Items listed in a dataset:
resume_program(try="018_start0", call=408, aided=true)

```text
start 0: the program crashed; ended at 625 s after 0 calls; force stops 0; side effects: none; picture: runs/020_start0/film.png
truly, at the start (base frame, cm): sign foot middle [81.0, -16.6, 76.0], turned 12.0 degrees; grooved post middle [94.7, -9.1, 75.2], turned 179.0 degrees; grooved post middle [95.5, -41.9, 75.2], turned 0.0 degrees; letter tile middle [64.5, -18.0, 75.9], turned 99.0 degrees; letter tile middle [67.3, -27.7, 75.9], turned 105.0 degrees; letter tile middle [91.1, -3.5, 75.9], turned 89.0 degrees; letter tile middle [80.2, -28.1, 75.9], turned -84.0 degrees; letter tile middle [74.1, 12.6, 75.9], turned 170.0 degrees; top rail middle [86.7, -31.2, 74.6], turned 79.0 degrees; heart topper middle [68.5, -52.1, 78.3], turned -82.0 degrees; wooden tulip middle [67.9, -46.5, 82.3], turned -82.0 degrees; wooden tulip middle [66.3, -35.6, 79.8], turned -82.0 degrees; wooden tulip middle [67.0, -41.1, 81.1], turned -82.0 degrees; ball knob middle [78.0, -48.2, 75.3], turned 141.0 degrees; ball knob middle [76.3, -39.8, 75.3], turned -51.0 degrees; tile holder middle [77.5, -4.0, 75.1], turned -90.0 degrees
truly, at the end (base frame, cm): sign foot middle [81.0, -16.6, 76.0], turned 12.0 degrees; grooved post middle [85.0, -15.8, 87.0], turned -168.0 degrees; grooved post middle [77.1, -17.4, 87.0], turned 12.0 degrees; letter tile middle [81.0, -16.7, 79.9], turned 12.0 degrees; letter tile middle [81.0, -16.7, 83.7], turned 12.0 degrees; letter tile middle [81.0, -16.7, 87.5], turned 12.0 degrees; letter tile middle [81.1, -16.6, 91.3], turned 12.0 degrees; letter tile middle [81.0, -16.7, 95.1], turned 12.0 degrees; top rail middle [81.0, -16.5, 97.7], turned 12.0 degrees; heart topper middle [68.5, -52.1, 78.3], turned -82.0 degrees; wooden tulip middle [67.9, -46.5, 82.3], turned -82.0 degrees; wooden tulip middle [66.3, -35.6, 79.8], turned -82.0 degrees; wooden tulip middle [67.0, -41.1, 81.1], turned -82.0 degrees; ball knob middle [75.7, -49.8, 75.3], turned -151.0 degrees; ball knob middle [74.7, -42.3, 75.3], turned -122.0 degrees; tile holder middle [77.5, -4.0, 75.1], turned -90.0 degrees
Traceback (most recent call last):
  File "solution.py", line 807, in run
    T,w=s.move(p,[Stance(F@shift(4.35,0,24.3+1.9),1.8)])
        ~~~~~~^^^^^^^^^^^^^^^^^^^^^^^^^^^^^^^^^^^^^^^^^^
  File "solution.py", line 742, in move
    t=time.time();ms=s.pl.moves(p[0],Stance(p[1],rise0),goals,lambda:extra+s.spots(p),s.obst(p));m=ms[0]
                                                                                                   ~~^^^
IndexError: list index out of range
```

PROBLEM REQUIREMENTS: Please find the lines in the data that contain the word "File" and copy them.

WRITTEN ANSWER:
  File "solution.py", line 807, in run
  File "solution.py", line 742, in move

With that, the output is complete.